Der Gottesdienst richtete sich den Angaben zufolge ausdrücklich an alle Menschen unabhängig von sexueller Orientierung, geschlechtlicher Identität, Herkunft oder religiöser Bindung. Mitwirkende waren unter anderem Landesbischof Ralf Meister, Stadtsuperintendent Rainer Müller-Brandes und «Meine Herr´n - der schwule Männerchor Hannover».

Demo und Bauwagenkirche
Am Sonnabend beteiligten sich nach Polizeiangaben rund 10.000 Menschen an der CSD-Demo durch die Landeshauptstadt. Daneben wurde auf mehreren Bühnen und an Info-Ständen Programm geboten.
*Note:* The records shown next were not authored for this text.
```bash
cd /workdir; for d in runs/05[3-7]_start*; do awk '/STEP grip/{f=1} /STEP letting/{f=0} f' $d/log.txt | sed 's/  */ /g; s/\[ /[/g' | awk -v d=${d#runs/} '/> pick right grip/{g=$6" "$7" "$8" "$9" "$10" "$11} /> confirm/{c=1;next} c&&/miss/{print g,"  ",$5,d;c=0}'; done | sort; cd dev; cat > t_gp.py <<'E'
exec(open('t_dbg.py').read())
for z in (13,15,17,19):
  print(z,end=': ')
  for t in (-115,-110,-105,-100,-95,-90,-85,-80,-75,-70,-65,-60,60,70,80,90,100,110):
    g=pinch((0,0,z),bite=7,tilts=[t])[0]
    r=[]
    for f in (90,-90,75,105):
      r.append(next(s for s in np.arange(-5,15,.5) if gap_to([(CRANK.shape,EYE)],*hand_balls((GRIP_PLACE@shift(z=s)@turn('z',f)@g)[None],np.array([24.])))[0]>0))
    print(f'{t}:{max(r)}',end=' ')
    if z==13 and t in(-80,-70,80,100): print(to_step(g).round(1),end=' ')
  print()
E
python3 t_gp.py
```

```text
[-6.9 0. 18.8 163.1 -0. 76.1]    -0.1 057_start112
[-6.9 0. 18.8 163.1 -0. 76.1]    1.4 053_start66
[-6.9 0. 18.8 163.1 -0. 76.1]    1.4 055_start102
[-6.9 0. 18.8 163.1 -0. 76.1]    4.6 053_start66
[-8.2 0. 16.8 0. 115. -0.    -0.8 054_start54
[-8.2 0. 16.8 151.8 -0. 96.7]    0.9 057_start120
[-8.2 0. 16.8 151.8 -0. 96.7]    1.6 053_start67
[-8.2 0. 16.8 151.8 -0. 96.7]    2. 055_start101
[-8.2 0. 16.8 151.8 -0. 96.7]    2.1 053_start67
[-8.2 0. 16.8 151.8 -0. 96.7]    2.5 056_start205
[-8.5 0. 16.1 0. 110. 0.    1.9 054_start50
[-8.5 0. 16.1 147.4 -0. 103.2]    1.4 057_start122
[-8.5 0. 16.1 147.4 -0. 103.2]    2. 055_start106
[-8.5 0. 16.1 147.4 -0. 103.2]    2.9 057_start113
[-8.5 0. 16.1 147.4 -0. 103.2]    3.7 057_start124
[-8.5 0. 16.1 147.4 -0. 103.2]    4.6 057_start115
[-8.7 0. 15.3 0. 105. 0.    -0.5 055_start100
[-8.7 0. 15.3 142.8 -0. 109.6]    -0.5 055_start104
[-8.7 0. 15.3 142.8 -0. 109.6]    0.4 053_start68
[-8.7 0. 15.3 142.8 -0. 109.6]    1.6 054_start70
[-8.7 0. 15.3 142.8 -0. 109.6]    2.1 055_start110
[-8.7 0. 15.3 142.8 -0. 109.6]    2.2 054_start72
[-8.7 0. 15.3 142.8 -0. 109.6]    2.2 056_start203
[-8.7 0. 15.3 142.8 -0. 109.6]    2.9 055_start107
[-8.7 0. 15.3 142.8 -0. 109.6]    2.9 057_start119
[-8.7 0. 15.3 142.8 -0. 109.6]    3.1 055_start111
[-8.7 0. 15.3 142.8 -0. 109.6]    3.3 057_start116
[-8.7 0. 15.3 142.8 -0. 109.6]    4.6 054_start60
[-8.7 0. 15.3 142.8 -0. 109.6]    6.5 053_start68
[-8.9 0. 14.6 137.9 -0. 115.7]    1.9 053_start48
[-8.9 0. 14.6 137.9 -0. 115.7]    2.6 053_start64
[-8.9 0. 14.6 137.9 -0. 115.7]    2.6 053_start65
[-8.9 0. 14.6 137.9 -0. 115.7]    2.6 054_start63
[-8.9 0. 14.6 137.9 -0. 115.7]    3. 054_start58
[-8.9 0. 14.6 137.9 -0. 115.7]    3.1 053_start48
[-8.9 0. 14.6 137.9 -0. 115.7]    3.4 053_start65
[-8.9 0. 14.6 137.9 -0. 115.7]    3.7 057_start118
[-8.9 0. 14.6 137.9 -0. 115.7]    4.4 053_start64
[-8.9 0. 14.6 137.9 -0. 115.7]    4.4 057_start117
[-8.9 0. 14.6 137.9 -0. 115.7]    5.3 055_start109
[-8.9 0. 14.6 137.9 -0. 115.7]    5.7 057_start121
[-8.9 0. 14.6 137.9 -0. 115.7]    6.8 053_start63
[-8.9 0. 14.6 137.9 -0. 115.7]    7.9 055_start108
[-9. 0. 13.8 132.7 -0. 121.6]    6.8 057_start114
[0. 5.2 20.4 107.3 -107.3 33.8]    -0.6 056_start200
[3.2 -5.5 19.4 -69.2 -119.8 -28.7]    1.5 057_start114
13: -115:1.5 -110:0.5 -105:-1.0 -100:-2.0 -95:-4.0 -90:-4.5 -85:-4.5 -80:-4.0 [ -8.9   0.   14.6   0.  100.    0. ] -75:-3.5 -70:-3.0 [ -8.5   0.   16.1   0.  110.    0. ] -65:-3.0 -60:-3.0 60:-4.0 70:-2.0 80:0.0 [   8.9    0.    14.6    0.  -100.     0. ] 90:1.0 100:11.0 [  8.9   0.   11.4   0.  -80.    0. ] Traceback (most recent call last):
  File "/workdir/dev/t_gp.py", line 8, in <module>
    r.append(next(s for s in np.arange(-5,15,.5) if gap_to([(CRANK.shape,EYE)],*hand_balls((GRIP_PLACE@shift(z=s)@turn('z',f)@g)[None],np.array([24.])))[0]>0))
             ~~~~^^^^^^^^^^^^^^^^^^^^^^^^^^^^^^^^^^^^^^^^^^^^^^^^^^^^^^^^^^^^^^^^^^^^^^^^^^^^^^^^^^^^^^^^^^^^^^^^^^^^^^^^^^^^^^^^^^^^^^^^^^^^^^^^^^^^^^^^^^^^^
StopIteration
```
Der Sonntag des CSD-Wochenendes startete mit einem Gottesdienst auf der Hauptbühne auf dem Opernplatz. Daran schlossen sich Beiträge aus der queeren Community an.

Die evangelische Kirche bot überdies in einer «Bauwagenkirche» einen Gottesdienst «zum Wohlfühlen, zum Sich-Stärken-Segnen-und-Beschenken-Lassen in stürmischen Zeiten und danach Gespräche mit Leuten aus verschiedenen kirchlichen Bereichen», an wie die Verantwortlichen mitteilten. Der CSD klang schließlich mit Musikshows bis zum späten Abend aus.